Tackling the big questions
Arguably more than any other ongoing series, "Discovery" has always worn its heart on its sleeve. That doesn't appear to be changing in season 5, but it's only fitting that the final adventure for this cast digs deeper into the psyches of the characters than it ever has before. The biggest question on the minds of the creative team, as it turns out, revolved around ideas of meaning and purpose for Burnham, Saru, and all the rest. According to Michelle Paradise, those are existential topics that translate naturally from the events of "The Chase," set hundreds and hundreds of years before the future timeline of this current season of "Discovery." She went on to say:
"And so when we were thinking about this season in particular and what we were going to be doing thematically and our characters looking at questions of meaning, questions of purpose. It felt like that was a really great place to go back to as a launching point for this adventure and that it was going to have that resonance."

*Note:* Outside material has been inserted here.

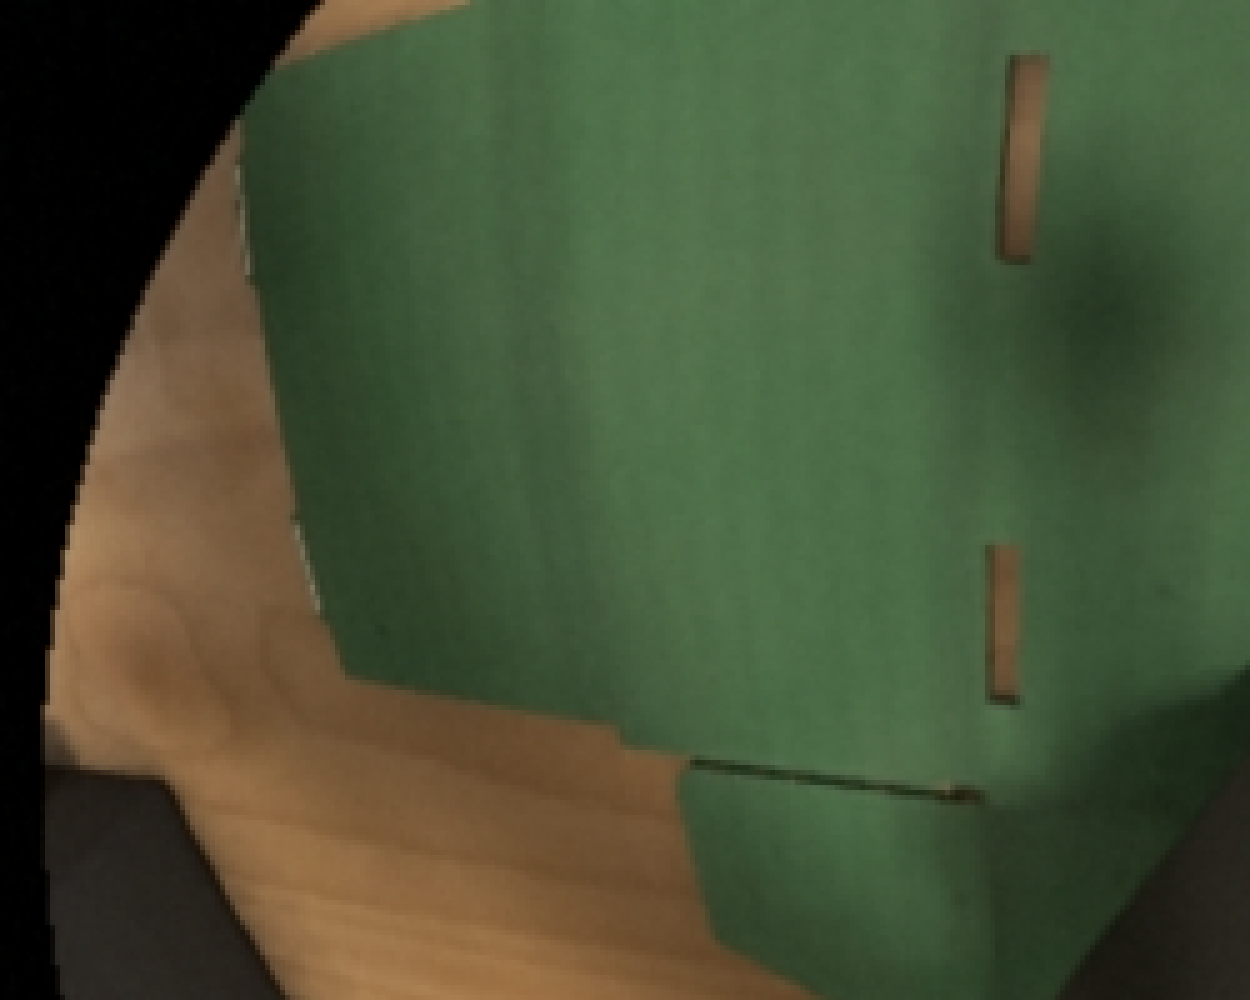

For a crew that's been stranded in the future and cut off from everyone they used to know, these are poignant issues that previous seasons of "Discovery" have sought to explore. After having rebuilt Starfleet to something close to its former glory and putting the officers of the Discovery through the wringer, the rest of season 5 is now primed and ready to push these characters where they have never gone before.
New episodes of "Star Trek: Discovery" season 5 premiere on Paramount+ every Thursday.